Ultimately as the shadows of the Great Depression settled over Europe the Third Republic, would be violently shaken from it’s state of comfortable stagnation…
 
Last edited:
In terms of planned length? Well I’m not sure TBH. I have a good idea of where I want to take the TL for the first few years, and broader outlines for afterwords.


It’s just a matter translating that into a written product, but the further the TL diverges from OTL with obscure individuals in France having a more prominent role in events, plus the fact I need to consider the international implications of major internal convulsions within France. as things progress...

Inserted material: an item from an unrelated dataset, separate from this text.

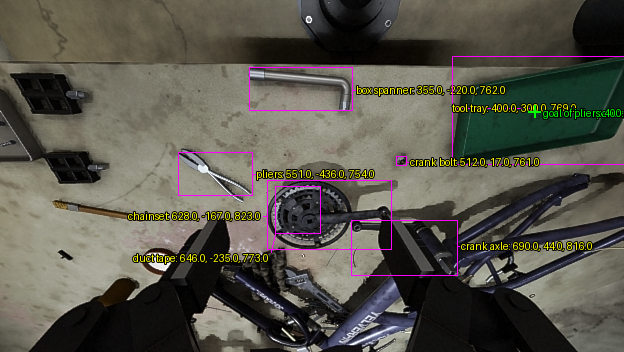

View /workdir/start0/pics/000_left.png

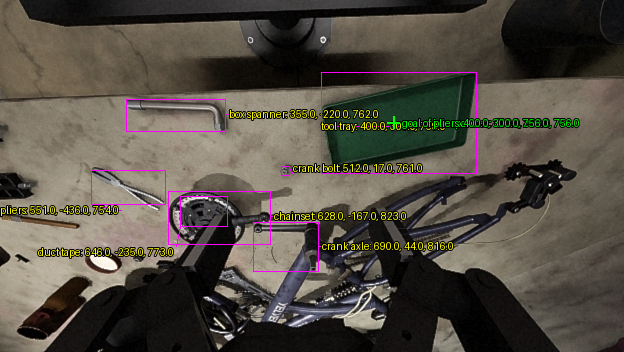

Beyond that I'll need to get people to read the damn thing, speaking of which I'll have the first couple of chapers ready to go quite soon.:)
 
Chapter One:
The Happy Isle




A victorious France always gets rich militaristic and cocky, and nobody can get on with her until she has to be thrashed again -
Herbert Hoover



As the great depression blighted the rest of the globe, initially France seemed curiously immune. Seemingly perched on piles of gold, Gallic self-confidence had risen to new heights, the French Army was the strongest in the world, Paris could claim to the cultural capital of Europe and the French Empire was second only to that of Great Britain. Indeed national pride in ‘’Greater France’’ was augmented by the ruthless domination of colonial populations, and French children were taught that their nation not Mussolini’s was the ‘’heir to Rome’’. French industry had been growing faster than it’s European and American rivals almost keeping pace with Japan and its car industry was the second largest in the world. French banks held much of the world’s gold amounting to one quarter on the eve of 1930, prompting in late 1929 the new Premier Andre Tardieu proposed to spend this huge surplus on creating a modern welfare state thus introducing France to the ‘’politics of prosperity’’.

Tardieu a man of brilliant intellect had piled up prizes and diplomas with ease. And skipped nimbly between the occupations of commerce, literature, academia, politics and diplomacy. Having climbed by way of several ministerial posts to the top of the political ladder, he now aimed to re-equip industry and improve agriculture along modern scientific lines.

However the veneer of opulence and vigour was deceptive, the essential condition of the Third Republic was decay. Marianne was protected by the initial onslaught of the global economic crisis not because of her strength but because of her fundamental weaknesses, symptomatic of this were French exports which remained competitive because the franc had lost four-fifths of it’s value during the 1920’s. Relaying on it’s relatively buoyant home market France sold fewer goods abroad than other great capitalist powers such as England, so it was less effected by the initial collapse in global trade. French industrialists for their part had cushioned themselves against a slump with large capital savings - by failing to invest in expansion and modern equipment.

The short term foreign money which flowed into France between 1929 to 1932 only did so because of the determination of the government to protect the franc against inflation, a policy which would soon leave French exports disastrously overpriced. Unemployment remained low because France had been shorn of manpower with 1.3 million dead and 1.1 million made invalids by the Great War.

The consequences of these ills and the dashed hopes that France might escape the Depression, was to be bitter disappointment, social stress, political radicalism the discrediting of liberal democracy. Ushering in what would later be called ‘’the time of blood and hate’’.